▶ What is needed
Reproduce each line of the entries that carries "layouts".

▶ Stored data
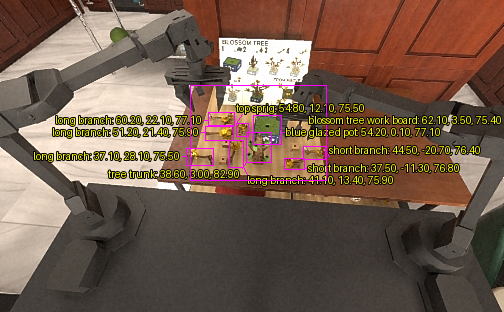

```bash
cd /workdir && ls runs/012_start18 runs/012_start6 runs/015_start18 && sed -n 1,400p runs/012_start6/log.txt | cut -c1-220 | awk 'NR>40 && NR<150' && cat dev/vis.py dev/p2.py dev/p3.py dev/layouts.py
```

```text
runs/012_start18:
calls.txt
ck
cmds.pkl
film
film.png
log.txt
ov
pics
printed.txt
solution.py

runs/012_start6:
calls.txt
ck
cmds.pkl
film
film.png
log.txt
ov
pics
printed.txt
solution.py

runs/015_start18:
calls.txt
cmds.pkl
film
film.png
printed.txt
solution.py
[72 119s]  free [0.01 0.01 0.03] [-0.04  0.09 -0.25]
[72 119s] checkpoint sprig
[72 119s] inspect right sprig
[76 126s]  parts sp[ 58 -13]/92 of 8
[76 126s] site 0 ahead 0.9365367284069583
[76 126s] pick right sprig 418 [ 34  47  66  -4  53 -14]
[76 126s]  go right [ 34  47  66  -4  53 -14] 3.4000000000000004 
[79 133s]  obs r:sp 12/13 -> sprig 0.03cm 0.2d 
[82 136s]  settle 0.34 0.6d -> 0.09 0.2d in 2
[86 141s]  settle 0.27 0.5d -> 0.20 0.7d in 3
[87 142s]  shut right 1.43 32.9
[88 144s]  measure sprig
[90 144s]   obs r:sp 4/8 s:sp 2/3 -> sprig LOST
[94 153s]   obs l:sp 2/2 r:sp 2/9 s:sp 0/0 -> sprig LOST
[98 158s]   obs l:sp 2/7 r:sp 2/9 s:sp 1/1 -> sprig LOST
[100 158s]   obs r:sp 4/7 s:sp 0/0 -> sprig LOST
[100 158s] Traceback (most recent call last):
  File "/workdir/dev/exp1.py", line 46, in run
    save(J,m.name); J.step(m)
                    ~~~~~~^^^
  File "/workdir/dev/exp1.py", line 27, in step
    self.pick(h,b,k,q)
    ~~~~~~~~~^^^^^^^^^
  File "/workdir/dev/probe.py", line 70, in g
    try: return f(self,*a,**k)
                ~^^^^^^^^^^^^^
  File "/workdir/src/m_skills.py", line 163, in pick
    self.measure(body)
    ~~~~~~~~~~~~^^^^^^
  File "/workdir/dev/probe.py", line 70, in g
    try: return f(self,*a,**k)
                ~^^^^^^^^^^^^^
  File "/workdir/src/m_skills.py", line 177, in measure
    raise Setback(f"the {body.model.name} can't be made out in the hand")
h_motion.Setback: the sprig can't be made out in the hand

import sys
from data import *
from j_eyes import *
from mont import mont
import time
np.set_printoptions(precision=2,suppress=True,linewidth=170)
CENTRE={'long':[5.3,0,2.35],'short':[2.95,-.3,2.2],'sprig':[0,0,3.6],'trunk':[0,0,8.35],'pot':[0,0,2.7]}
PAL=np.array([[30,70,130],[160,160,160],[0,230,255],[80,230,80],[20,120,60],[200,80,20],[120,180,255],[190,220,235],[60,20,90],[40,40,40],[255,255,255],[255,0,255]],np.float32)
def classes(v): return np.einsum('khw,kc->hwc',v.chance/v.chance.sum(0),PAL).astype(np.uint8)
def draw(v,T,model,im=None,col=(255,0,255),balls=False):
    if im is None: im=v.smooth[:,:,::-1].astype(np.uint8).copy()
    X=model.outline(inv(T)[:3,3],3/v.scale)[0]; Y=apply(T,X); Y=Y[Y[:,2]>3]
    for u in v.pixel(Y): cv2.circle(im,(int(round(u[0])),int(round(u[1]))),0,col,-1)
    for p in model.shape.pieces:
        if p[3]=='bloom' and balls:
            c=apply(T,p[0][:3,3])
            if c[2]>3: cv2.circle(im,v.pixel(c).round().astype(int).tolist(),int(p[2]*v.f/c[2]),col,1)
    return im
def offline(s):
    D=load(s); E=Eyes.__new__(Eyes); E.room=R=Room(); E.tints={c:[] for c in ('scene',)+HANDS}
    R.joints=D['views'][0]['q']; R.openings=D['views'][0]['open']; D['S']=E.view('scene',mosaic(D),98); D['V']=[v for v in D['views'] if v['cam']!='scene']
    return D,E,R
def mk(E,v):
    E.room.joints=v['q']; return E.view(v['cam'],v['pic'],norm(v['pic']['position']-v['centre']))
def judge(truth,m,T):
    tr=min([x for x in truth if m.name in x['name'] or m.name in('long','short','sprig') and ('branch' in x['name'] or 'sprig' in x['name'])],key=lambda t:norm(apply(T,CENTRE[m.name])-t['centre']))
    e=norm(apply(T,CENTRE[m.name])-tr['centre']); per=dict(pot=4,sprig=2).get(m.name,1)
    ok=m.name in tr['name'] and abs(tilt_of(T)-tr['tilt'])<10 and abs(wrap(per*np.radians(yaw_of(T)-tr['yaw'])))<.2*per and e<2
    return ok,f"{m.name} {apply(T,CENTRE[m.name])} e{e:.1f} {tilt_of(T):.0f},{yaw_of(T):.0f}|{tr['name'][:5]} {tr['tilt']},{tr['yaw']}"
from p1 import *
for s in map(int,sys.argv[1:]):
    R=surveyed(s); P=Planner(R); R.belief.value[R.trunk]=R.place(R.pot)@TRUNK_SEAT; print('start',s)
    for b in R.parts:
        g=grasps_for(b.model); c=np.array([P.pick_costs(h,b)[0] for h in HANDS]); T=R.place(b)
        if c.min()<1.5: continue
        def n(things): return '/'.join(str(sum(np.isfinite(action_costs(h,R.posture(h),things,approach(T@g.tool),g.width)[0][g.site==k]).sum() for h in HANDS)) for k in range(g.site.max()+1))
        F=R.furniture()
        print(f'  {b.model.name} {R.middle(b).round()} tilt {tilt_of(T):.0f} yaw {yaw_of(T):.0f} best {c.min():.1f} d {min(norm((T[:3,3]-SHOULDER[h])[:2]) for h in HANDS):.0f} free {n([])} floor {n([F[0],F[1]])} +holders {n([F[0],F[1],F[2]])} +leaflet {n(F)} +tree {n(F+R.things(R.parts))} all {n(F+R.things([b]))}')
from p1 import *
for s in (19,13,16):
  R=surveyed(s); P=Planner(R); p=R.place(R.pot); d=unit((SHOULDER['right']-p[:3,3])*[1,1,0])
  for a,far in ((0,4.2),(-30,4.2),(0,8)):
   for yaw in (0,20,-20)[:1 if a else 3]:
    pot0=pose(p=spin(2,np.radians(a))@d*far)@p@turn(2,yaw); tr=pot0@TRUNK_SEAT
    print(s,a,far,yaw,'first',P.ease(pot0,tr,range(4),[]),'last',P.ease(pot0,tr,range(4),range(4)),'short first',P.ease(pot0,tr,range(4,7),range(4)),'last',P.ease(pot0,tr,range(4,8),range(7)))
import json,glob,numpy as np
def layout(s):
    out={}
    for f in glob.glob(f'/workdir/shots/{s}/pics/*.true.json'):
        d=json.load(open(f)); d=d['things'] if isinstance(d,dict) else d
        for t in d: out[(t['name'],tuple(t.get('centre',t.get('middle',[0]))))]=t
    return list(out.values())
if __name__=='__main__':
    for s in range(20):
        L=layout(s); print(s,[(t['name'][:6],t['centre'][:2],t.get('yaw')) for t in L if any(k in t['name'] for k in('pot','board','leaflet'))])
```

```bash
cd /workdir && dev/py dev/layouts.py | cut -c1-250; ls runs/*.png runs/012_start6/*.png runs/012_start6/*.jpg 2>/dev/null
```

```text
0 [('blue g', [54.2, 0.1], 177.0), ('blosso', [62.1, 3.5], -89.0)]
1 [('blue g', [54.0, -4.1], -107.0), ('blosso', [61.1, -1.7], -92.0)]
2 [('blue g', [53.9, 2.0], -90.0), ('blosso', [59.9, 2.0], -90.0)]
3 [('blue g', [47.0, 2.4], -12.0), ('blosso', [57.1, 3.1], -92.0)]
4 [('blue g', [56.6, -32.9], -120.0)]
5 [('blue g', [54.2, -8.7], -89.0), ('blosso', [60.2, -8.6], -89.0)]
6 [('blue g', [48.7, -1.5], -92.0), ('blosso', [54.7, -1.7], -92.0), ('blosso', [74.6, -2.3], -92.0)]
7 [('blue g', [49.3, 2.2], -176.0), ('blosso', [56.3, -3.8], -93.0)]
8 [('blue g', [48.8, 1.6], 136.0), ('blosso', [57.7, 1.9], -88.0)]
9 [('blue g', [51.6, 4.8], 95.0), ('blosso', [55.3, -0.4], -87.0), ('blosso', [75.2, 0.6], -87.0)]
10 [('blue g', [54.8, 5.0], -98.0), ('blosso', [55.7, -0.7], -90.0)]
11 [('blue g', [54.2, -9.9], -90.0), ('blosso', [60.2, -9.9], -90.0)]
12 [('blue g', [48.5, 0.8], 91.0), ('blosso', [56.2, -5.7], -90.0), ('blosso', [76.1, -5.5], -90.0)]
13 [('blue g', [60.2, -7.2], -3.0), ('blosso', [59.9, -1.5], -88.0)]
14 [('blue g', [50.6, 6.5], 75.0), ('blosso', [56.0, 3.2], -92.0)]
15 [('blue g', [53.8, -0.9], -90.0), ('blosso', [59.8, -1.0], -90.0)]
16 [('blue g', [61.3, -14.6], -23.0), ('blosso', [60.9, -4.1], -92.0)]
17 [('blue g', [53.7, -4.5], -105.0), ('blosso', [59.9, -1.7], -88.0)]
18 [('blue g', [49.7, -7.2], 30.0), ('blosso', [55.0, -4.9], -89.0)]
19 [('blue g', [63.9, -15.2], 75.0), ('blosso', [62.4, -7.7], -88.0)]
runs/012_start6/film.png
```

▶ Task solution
cd /workdir && ls runs/012_start18 runs/012_start6 runs/015_start18 && sed -n 1,400p runs/012_start6/log.txt | cut -c1-220 | awk 'NR>40 && NR<150' && cat dev/vis.py dev/p2.py dev/p3.py dev/layouts.py
cd /workdir && dev/py dev/layouts.py | cut -c1-250; ls runs/*.png runs/012_start6/*.png runs/012_start6/*.jpg 2>/dev/null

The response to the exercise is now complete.